Riot At Foxconn Plant In China Injures 40 Workers
At least 40 people were injured in a riot at an electronics factory in northern China operated by Taipei-based Foxconn Technology Co., Ltd. (TPE:2354), a supplier for major U.S. tech companies and one of China’s largest employers.
About 2,000 workers were involved in the fighting, which broke out in a privately managed workers dormitory at around 11 p.m. (1500 GMT) Sunday in Taiyuan, Shanxi province, according to Sky News. About 5,000 police were dispatched, and the rioting was brought under control by around 3 a.m. Monday morning. The facility was closed for the day and was expected to be back online Tuesday. The cause of the riot is said to have been "a personal dispute between several employees," said a company statement posted by Sky.
“We want to give people time to cool down,” Louis Woo, spokesman for Taipei-based Foxconn said by phone to Bloomberg.
The Taiwan-based company is a major supplier of iPhone developer Apple Inc. (NASDAQ:AAPL) and employs about 79,000 workers in the facility. Foxconn did not confirm whether any parts of iPhone 5 were made at the factory. The company, which employs about 1.2 million workers in China, also supplies parts for Hewlett-Packard Company (NYSE:HPQ) and Microsoft Corporation (NASDAQ:MSFT).
The cause of the fight was immediately not known, and the authorities have launched an investigation into the incident, said Foxconn.
"We want to give people time to cool down," Louis Woo, spokesman for Foxconn, told Bloomberg, adding that union leaders would be sent to the site to discuss the issue with the workers.
Foxconn had been in the middle of a controversy because of the poor working conditions in its plants.

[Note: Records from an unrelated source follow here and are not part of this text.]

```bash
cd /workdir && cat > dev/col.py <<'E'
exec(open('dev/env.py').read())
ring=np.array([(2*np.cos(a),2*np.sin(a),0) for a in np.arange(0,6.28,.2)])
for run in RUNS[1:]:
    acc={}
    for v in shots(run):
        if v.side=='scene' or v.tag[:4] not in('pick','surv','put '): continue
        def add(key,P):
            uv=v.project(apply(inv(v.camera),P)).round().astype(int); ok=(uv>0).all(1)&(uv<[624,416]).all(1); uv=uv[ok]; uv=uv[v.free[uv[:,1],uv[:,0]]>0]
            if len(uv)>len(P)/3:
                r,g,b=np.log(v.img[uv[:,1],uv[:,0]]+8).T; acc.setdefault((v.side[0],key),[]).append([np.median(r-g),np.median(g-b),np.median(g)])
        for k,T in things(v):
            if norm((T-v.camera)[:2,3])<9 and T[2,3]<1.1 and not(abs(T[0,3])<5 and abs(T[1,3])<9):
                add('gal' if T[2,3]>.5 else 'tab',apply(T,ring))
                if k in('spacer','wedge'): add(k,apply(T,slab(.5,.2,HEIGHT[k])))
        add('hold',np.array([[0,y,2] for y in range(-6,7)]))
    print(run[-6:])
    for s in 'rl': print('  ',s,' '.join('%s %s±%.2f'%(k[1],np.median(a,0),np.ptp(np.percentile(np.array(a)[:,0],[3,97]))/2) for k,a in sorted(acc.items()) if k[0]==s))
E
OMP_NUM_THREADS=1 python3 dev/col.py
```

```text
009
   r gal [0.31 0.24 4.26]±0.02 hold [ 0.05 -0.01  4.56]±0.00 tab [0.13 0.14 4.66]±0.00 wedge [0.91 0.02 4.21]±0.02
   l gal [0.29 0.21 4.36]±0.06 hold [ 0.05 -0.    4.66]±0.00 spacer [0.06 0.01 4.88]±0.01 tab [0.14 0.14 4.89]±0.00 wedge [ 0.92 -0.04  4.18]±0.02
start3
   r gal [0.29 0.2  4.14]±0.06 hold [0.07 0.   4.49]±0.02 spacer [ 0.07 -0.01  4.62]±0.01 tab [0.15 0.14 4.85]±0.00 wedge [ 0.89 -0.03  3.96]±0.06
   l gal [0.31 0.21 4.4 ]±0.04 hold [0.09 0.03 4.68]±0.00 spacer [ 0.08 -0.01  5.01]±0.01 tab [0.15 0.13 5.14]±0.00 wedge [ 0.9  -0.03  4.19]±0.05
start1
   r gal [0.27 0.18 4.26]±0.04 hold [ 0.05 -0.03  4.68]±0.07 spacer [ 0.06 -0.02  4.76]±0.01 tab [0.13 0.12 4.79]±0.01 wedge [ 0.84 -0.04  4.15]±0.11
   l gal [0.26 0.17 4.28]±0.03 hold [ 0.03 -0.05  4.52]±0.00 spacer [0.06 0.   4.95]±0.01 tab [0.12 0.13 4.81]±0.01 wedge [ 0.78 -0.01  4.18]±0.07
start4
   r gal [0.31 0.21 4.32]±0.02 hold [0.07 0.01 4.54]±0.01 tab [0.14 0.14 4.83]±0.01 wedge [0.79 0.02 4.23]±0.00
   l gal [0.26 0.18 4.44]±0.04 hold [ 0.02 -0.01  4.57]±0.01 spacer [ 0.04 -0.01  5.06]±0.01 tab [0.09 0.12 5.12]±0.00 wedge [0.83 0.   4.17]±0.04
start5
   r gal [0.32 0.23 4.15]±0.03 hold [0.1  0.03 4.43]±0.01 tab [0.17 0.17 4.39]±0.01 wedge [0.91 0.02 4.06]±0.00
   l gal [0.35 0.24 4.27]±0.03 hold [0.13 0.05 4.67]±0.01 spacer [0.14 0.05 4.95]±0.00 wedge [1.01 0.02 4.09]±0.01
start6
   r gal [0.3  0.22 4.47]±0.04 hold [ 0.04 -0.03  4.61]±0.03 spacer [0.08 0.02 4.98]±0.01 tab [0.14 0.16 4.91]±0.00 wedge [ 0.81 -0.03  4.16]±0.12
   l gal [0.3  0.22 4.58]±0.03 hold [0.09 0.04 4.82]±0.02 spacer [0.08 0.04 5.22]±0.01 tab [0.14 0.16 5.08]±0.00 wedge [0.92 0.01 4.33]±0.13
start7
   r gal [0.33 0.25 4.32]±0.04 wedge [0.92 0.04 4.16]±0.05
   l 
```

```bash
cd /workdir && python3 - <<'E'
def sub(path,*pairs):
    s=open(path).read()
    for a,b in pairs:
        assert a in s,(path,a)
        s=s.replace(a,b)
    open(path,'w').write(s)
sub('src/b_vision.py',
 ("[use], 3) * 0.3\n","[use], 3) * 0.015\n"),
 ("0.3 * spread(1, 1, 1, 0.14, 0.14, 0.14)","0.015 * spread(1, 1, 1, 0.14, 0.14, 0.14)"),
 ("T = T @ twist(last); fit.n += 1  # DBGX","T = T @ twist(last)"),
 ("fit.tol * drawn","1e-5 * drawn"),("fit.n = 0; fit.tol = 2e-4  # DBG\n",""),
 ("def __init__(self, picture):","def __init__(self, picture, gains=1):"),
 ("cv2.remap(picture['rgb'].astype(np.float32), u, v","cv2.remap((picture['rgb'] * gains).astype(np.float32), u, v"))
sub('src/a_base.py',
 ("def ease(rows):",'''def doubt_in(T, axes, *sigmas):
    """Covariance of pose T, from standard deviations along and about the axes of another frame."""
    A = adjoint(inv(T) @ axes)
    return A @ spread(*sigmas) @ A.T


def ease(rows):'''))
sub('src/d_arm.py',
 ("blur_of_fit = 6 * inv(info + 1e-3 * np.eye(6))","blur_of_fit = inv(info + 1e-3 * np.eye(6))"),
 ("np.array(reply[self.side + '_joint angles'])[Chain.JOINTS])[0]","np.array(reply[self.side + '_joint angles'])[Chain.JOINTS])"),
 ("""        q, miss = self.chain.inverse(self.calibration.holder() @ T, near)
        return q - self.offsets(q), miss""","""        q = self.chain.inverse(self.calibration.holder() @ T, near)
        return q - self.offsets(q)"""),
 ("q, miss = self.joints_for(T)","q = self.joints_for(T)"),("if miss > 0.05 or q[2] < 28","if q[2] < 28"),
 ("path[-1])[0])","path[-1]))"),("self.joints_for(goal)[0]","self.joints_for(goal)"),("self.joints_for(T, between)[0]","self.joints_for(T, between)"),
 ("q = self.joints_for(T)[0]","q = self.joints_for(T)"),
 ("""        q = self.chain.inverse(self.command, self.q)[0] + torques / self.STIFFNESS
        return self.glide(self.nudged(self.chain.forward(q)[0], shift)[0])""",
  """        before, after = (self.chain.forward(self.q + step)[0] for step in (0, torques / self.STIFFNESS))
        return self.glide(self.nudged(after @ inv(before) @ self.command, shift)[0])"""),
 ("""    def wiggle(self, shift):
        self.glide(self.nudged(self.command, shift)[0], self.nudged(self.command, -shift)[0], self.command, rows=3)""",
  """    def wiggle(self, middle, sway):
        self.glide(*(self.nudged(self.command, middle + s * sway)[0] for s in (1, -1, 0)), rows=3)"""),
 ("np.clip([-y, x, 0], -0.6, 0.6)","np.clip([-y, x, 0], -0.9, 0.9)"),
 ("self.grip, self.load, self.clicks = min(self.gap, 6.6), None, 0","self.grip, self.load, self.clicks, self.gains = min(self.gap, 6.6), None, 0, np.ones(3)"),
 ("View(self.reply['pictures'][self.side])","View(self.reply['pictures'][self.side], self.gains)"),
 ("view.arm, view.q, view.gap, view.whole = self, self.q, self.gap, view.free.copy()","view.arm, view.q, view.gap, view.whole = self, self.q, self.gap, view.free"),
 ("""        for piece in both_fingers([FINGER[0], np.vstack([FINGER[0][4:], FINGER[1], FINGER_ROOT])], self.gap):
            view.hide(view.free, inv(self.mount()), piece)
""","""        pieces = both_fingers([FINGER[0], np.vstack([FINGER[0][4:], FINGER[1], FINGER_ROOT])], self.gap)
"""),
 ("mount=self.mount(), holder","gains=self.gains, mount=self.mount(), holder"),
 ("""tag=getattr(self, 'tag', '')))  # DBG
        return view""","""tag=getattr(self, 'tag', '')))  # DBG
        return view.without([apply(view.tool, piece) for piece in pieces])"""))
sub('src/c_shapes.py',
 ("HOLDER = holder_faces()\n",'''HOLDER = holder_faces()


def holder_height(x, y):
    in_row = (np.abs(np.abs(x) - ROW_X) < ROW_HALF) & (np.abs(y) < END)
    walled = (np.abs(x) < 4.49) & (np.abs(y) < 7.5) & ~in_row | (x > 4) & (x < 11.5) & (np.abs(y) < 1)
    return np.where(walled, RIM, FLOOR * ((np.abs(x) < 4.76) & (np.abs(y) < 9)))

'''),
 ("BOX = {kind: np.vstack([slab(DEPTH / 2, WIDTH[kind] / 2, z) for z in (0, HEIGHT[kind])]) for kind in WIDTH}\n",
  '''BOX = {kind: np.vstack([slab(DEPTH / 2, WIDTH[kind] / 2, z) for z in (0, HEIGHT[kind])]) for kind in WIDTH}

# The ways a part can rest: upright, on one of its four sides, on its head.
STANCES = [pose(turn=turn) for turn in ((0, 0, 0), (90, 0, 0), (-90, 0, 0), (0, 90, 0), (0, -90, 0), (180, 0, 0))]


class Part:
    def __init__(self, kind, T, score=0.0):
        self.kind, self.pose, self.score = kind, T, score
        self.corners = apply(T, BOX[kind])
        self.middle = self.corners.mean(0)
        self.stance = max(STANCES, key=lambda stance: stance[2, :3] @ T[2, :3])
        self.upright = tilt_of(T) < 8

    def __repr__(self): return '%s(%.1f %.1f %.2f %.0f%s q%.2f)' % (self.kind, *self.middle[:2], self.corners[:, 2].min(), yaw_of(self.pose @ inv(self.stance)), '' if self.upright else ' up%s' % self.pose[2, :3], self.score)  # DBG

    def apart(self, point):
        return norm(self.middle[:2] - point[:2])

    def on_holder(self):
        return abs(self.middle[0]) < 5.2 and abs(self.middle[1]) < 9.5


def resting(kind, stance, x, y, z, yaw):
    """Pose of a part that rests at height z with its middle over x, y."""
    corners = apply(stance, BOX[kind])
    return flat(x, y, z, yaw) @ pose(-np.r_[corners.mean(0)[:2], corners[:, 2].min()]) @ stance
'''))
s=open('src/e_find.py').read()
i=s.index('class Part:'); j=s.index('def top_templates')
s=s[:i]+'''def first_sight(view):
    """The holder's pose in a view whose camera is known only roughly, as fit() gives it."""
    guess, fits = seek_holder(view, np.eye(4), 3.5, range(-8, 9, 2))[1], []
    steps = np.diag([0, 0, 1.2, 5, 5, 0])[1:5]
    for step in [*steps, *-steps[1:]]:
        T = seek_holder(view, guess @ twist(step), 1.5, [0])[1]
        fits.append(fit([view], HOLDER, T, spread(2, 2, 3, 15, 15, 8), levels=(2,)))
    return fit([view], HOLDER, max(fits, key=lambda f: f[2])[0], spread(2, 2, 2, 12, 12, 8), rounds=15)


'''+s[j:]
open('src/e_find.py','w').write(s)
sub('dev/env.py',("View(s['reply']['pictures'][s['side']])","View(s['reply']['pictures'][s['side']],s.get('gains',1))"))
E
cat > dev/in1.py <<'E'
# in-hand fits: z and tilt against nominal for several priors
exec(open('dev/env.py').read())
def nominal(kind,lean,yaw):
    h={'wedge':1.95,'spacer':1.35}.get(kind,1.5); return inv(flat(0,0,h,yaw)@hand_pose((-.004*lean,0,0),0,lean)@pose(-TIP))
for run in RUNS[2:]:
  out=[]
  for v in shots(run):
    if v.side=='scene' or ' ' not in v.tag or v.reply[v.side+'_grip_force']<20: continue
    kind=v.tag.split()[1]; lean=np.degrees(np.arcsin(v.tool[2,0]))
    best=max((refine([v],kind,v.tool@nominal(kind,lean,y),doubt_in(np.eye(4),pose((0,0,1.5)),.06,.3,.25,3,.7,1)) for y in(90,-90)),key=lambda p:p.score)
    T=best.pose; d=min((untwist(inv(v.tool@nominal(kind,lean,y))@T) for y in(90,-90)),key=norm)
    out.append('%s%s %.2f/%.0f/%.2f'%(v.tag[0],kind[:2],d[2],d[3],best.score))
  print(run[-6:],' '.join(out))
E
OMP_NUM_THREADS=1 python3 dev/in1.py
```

An independent audit from the U.S. Fair Labor Association, or FLA, revealed long working hours, poor safety standards and delayed overtime payments in Foxconn facilities.
The investigation has found that employees often worked more than 60 hours a week and sometimes for seven days a week without the mandatory one day off. It happened though the Chinese labor law limits the weekly working hours to 49 hours a week.
There was a string of suicides at the Foxconn factories in 2011 that was attributed to poor working conditions in the plants by rights groups and activists.
Foxconn shares fell slightly onn the Taipei Stock Exchange, closing at NT $2.62 (U.S. 9 cents).